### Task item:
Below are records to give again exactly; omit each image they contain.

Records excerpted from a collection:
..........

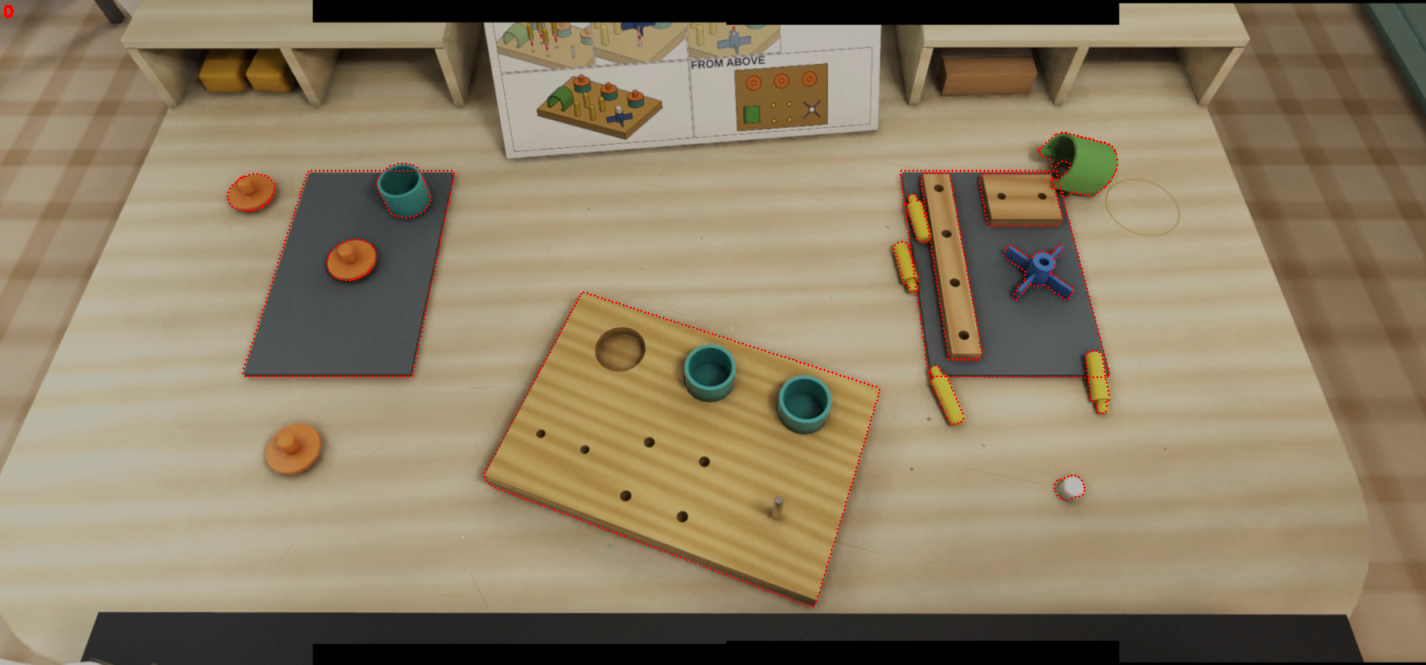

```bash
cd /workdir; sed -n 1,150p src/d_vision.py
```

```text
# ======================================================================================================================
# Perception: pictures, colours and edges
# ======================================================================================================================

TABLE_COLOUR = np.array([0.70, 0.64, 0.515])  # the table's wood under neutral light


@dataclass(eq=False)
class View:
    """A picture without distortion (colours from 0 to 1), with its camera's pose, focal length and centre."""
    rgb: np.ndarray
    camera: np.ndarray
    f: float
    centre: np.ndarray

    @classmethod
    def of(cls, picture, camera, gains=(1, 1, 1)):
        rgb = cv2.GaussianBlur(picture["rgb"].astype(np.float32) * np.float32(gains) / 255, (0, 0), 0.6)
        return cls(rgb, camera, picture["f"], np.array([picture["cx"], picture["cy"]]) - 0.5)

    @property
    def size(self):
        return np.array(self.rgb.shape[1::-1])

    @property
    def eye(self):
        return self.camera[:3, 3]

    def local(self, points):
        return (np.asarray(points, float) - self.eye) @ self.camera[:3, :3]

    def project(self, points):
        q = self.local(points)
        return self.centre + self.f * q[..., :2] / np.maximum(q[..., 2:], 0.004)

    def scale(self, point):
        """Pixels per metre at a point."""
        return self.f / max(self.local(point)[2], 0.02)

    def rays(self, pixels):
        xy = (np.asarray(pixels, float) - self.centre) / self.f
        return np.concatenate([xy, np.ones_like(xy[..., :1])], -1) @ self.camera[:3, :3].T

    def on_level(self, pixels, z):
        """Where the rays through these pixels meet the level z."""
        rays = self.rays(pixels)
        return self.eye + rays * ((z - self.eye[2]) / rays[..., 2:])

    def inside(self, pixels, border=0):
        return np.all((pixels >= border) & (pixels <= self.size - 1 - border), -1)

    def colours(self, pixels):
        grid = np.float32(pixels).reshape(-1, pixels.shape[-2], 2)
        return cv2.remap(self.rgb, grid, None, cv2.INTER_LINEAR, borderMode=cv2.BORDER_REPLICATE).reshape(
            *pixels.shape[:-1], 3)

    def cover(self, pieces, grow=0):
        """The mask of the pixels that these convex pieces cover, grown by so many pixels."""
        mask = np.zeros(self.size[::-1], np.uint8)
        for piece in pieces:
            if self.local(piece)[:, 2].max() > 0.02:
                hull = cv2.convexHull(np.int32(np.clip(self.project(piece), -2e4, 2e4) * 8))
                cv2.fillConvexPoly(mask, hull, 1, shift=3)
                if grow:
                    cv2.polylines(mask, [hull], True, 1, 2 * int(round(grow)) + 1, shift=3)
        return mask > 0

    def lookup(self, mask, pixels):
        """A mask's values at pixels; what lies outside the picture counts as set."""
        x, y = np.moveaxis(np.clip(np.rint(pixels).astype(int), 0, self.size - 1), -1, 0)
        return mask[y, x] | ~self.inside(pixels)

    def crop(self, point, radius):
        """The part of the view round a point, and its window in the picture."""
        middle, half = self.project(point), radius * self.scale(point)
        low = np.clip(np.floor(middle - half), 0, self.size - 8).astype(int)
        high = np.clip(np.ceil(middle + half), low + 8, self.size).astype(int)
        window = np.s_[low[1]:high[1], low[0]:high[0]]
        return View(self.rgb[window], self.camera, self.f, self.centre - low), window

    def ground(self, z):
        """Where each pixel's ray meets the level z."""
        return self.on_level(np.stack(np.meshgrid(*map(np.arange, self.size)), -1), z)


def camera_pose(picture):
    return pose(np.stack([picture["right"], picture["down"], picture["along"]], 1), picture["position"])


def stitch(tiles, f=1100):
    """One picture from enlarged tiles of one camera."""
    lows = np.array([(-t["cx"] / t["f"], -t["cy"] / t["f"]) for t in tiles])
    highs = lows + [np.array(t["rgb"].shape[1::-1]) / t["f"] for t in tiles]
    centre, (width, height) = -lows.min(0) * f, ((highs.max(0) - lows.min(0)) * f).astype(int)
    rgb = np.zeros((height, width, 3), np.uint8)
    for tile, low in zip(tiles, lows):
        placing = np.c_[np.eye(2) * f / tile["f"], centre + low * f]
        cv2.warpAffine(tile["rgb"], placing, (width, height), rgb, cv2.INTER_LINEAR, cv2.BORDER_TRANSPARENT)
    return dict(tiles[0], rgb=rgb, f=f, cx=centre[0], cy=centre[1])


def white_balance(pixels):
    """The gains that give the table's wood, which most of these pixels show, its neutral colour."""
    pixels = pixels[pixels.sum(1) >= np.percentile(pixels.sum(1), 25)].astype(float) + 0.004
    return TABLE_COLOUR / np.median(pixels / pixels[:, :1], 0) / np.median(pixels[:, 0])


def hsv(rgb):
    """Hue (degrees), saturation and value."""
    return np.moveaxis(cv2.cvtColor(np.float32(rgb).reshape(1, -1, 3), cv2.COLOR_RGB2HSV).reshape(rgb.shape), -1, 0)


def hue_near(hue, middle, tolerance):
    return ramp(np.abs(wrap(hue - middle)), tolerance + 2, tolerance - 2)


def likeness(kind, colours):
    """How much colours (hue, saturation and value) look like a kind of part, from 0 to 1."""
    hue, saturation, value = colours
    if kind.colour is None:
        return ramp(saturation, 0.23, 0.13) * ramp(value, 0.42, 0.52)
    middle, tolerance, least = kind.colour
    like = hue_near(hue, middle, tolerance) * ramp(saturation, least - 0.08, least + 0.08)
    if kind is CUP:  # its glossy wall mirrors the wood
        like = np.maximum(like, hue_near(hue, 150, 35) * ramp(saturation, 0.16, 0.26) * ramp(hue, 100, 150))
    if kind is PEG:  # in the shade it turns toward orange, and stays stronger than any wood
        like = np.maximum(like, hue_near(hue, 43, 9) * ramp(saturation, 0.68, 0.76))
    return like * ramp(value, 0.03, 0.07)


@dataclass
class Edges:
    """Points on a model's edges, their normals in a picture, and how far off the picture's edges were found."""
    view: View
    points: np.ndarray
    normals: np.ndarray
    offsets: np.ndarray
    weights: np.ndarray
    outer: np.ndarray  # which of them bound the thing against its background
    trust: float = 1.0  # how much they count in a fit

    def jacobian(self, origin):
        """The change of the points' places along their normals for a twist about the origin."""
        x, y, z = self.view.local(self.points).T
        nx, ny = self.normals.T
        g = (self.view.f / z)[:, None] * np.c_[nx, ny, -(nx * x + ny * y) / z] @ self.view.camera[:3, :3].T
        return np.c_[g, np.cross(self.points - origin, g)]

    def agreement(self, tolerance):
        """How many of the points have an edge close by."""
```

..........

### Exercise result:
```bash
cd /workdir; sed -n 1,150p src/d_vision.py
```

```text
# ======================================================================================================================
# Perception: pictures, colours and edges
# ======================================================================================================================

TABLE_COLOUR = np.array([0.70, 0.64, 0.515])  # the table's wood under neutral light


@dataclass(eq=False)
class View:
    """A picture without distortion (colours from 0 to 1), with its camera's pose, focal length and centre."""
    rgb: np.ndarray
    camera: np.ndarray
    f: float
    centre: np.ndarray

    @classmethod
    def of(cls, picture, camera, gains=(1, 1, 1)):
        rgb = cv2.GaussianBlur(picture["rgb"].astype(np.float32) * np.float32(gains) / 255, (0, 0), 0.6)
        return cls(rgb, camera, picture["f"], np.array([picture["cx"], picture["cy"]]) - 0.5)

    @property
    def size(self):
        return np.array(self.rgb.shape[1::-1])

    @property
    def eye(self):
        return self.camera[:3, 3]

    def local(self, points):
        return (np.asarray(points, float) - self.eye) @ self.camera[:3, :3]

    def project(self, points):
        q = self.local(points)
        return self.centre + self.f * q[..., :2] / np.maximum(q[..., 2:], 0.004)

    def scale(self, point):
        """Pixels per metre at a point."""
        return self.f / max(self.local(point)[2], 0.02)

    def rays(self, pixels):
        xy = (np.asarray(pixels, float) - self.centre) / self.f
        return np.concatenate([xy, np.ones_like(xy[..., :1])], -1) @ self.camera[:3, :3].T

    def on_level(self, pixels, z):
        """Where the rays through these pixels meet the level z."""
        rays = self.rays(pixels)
        return self.eye + rays * ((z - self.eye[2]) / rays[..., 2:])

    def inside(self, pixels, border=0):
        return np.all((pixels >= border) & (pixels <= self.size - 1 - border), -1)

    def colours(self, pixels):
        grid = np.float32(pixels).reshape(-1, pixels.shape[-2], 2)
        return cv2.remap(self.rgb, grid, None, cv2.INTER_LINEAR, borderMode=cv2.BORDER_REPLICATE).reshape(
            *pixels.shape[:-1], 3)

    def cover(self, pieces, grow=0):
        """The mask of the pixels that these convex pieces cover, grown by so many pixels."""
        mask = np.zeros(self.size[::-1], np.uint8)
        for piece in pieces:
            if self.local(piece)[:, 2].max() > 0.02:
                hull = cv2.convexHull(np.int32(np.clip(self.project(piece), -2e4, 2e4) * 8))
                cv2.fillConvexPoly(mask, hull, 1, shift=3)
                if grow:
                    cv2.polylines(mask, [hull], True, 1, 2 * int(round(grow)) + 1, shift=3)
        return mask > 0

    def lookup(self, mask, pixels):
        """A mask's values at pixels; what lies outside the picture counts as set."""
        x, y = np.moveaxis(np.clip(np.rint(pixels).astype(int), 0, self.size - 1), -1, 0)
        return mask[y, x] | ~self.inside(pixels)

    def crop(self, point, radius):
        """The part of the view round a point, and its window in the picture."""
        middle, half = self.project(point), radius * self.scale(point)
        low = np.clip(np.floor(middle - half), 0, self.size - 8).astype(int)
        high = np.clip(np.ceil(middle + half), low + 8, self.size).astype(int)
        window = np.s_[low[1]:high[1], low[0]:high[0]]
        return View(self.rgb[window], self.camera, self.f, self.centre - low), window

    def ground(self, z):
        """Where each pixel's ray meets the level z."""
        return self.on_level(np.stack(np.meshgrid(*map(np.arange, self.size)), -1), z)


def camera_pose(picture):
    return pose(np.stack([picture["right"], picture["down"], picture["along"]], 1), picture["position"])


def stitch(tiles, f=1100):
    """One picture from enlarged tiles of one camera."""
    lows = np.array([(-t["cx"] / t["f"], -t["cy"] / t["f"]) for t in tiles])
    highs = lows + [np.array(t["rgb"].shape[1::-1]) / t["f"] for t in tiles]
    centre, (width, height) = -lows.min(0) * f, ((highs.max(0) - lows.min(0)) * f).astype(int)
    rgb = np.zeros((height, width, 3), np.uint8)
    for tile, low in zip(tiles, lows):
        placing = np.c_[np.eye(2) * f / tile["f"], centre + low * f]
        cv2.warpAffine(tile["rgb"], placing, (width, height), rgb, cv2.INTER_LINEAR, cv2.BORDER_TRANSPARENT)
    return dict(tiles[0], rgb=rgb, f=f, cx=centre[0], cy=centre[1])


def white_balance(pixels):
    """The gains that give the table's wood, which most of these pixels show, its neutral colour."""
    pixels = pixels[pixels.sum(1) >= np.percentile(pixels.sum(1), 25)].astype(float) + 0.004
    return TABLE_COLOUR / np.median(pixels / pixels[:, :1], 0) / np.median(pixels[:, 0])


def hsv(rgb):
    """Hue (degrees), saturation and value."""
    return np.moveaxis(cv2.cvtColor(np.float32(rgb).reshape(1, -1, 3), cv2.COLOR_RGB2HSV).reshape(rgb.shape), -1, 0)


def hue_near(hue, middle, tolerance):
    return ramp(np.abs(wrap(hue - middle)), tolerance + 2, tolerance - 2)


def likeness(kind, colours):
    """How much colours (hue, saturation and value) look like a kind of part, from 0 to 1."""
    hue, saturation, value = colours
    if kind.colour is None:
        return ramp(saturation, 0.23, 0.13) * ramp(value, 0.42, 0.52)
    middle, tolerance, least = kind.colour
    like = hue_near(hue, middle, tolerance) * ramp(saturation, least - 0.08, least + 0.08)
    if kind is CUP:  # its glossy wall mirrors the wood
        like = np.maximum(like, hue_near(hue, 150, 35) * ramp(saturation, 0.16, 0.26) * ramp(hue, 100, 150))
    if kind is PEG:  # in the shade it turns toward orange, and stays stronger than any wood
        like = np.maximum(like, hue_near(hue, 43, 9) * ramp(saturation, 0.68, 0.76))
    return like * ramp(value, 0.03, 0.07)


@dataclass
class Edges:
    """Points on a model's edges, their normals in a picture, and how far off the picture's edges were found."""
    view: View
    points: np.ndarray
    normals: np.ndarray
    offsets: np.ndarray
    weights: np.ndarray
    outer: np.ndarray  # which of them bound the thing against its background
    trust: float = 1.0  # how much they count in a fit

    def jacobian(self, origin):
        """The change of the points' places along their normals for a twist about the origin."""
        x, y, z = self.view.local(self.points).T
        nx, ny = self.normals.T
        g = (self.view.f / z)[:, None] * np.c_[nx, ny, -(nx * x + ny * y) / z] @ self.view.camera[:3, :3].T
        return np.c_[g, np.cross(self.points - origin, g)]

    def agreement(self, tolerance):
        """How many of the points have an edge close by."""
```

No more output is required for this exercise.